Kompas, halaman 12
Pendidikan adalah kunci masa depan bangsa. Namun, di sejumlah daerah terpencil, ditemukan peserta didik ditelantarkan karena ketiadaan guru di sekolah. Proses belajar mengajar tak lancar. Faktornya antara lain ketiadaan fasilitas dan distribusi guru yang tak merata. Salah satu temuan ketidakhadiran guru yang membuat anak didik terlantar ada di Kabupaten Kepulauan Aru, Maluku. Guru-guru sering meninggalkan sekolah selama berbulan-bulan karena memilih tinggal di Dobo, ibu kota kabupaten.
Bupati Kepulauan Aru Johan Gonga mengatakan, ada julukan guru ujian bagi guru-guru di daerah pedalaman.

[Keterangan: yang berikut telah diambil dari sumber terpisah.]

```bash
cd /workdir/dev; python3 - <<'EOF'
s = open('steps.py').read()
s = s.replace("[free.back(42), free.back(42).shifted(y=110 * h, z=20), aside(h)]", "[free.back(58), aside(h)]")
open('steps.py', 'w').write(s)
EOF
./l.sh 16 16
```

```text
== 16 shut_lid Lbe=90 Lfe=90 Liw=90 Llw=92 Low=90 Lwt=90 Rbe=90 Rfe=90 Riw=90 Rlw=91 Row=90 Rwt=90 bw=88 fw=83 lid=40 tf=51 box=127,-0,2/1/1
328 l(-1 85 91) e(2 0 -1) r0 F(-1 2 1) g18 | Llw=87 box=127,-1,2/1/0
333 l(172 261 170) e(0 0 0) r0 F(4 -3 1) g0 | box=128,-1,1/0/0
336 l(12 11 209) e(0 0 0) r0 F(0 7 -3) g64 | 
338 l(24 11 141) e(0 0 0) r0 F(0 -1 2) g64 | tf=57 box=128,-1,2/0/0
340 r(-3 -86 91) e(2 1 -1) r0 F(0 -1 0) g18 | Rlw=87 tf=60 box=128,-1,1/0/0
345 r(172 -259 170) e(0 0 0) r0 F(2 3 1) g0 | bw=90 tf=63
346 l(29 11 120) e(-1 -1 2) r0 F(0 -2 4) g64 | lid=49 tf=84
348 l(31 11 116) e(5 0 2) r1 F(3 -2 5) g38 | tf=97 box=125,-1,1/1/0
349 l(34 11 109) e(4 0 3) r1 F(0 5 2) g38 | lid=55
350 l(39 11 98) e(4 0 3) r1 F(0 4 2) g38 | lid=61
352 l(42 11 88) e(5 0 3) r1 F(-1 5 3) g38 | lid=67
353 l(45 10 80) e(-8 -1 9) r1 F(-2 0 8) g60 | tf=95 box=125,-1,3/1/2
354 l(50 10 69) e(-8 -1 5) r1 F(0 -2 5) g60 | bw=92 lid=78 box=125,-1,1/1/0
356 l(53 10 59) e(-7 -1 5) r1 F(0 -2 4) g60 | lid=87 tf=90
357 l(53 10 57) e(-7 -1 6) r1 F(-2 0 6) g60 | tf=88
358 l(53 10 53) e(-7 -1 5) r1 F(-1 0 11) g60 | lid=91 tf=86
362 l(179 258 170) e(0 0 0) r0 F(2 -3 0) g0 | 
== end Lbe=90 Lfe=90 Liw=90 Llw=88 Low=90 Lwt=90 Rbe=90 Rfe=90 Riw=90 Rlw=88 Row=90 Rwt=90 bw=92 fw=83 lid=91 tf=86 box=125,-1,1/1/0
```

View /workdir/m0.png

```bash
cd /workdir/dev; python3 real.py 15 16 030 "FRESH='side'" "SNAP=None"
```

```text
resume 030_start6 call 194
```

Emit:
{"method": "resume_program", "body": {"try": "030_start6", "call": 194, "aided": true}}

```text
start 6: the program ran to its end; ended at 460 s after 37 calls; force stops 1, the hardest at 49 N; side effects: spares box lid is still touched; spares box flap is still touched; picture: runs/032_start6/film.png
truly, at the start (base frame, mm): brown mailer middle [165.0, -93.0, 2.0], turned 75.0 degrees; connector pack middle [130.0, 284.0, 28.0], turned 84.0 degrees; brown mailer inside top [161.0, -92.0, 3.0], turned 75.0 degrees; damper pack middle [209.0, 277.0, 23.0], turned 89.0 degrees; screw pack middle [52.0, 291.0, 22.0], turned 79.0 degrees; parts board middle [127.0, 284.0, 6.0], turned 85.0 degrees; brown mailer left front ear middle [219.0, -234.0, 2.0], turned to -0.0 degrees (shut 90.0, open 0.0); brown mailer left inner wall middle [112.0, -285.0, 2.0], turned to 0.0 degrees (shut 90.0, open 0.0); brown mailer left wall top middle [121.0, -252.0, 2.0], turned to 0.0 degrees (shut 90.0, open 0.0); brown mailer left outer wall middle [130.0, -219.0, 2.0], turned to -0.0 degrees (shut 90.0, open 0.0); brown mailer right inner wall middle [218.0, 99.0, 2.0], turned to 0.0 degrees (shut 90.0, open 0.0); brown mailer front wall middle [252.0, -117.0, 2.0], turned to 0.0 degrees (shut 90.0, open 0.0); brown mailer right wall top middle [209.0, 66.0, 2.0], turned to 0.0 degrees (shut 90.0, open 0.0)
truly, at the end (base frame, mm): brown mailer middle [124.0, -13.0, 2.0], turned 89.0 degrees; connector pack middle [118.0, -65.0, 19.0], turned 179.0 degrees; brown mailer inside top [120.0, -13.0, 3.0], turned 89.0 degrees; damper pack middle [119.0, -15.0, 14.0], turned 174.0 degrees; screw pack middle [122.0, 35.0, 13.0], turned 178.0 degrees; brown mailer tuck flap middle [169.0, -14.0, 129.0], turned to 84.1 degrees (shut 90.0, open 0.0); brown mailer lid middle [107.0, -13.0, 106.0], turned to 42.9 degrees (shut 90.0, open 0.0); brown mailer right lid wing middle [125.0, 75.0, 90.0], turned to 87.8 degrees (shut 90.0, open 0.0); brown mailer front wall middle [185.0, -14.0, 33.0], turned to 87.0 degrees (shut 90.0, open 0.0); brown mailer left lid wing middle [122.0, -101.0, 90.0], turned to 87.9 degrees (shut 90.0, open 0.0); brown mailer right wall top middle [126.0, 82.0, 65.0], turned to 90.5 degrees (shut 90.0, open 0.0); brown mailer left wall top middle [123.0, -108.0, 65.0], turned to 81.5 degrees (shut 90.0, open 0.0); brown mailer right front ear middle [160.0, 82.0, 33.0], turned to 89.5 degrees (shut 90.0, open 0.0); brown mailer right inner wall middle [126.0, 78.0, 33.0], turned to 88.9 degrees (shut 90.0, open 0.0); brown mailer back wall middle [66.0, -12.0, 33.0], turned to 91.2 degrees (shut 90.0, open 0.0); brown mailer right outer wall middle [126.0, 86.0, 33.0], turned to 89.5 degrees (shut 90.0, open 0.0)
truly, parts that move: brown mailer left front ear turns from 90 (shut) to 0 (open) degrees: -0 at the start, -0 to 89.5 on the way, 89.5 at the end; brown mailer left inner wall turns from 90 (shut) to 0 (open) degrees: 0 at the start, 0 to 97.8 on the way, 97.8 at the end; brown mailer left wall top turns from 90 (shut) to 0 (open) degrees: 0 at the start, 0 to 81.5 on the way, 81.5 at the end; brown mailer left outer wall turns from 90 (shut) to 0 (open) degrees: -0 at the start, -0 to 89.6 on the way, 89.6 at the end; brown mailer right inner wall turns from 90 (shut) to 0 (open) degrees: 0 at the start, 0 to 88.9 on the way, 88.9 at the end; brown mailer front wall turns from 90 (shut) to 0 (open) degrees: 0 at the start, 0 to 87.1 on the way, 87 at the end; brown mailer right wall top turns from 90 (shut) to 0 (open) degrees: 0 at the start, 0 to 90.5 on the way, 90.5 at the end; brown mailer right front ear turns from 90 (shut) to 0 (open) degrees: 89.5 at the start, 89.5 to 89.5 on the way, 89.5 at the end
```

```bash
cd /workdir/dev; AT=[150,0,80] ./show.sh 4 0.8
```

Guru-guru baru hadir jika siswa sudah mau ujian. Di SD Negeri Batugoyang, Kecamatan Aru Selatan, guru yang mengajar didominasi peserta program Sarjana Mendidik di Daerah Tertinggal, Terluar, dan Terdepan (SM3T).
Pemerhati masalah pendidikan di Maluku Stanley Ferdinandus mengatakan, kondisi serupa tak hanya terjadi di Kepulauan Aru, tetapi juga sebagian besar kabupaten lain di Maluku. Menurut dia, penyelenggaraan pendidikan yang masih di bawah standar ada di hampir semua pulau kecil di Maluku. Masalah yang sama ditemukan di sejumlah kawasan terpencil lainnya, seperti di Kalimantan Timur, Kalimantan Barat, Sumatera Utara, Papua, bahkan Jawa Barat.
Sementara itu, Direktur Jenderal Guru dan Tenaga Kependidikan Kemdikbud Sumarna Surapranata menjelaskan, untuk memenuhi guru di daerah 3T, Kemdikbud memiliki program Guru Garis Depan (GGD). Tahun ini akan segera dikirimkan 6.296 orang GGD di 128 kabupaten untuk 28 provinsi. Bersama Tim Nasional Percepatan Penanggulangan Kemiskinan dilakukan penelitian di lima kabupaten, antara lain Keerom, Ketapang, dan Kaimana. Penelitian itu untuk mencari model bagaimana mengatasi tingkat kehadiran guru dan sistem pengawasan dengan melibatkan masyarakat, antara lain agar kehadiran guru/kepala sekolah lebih baik.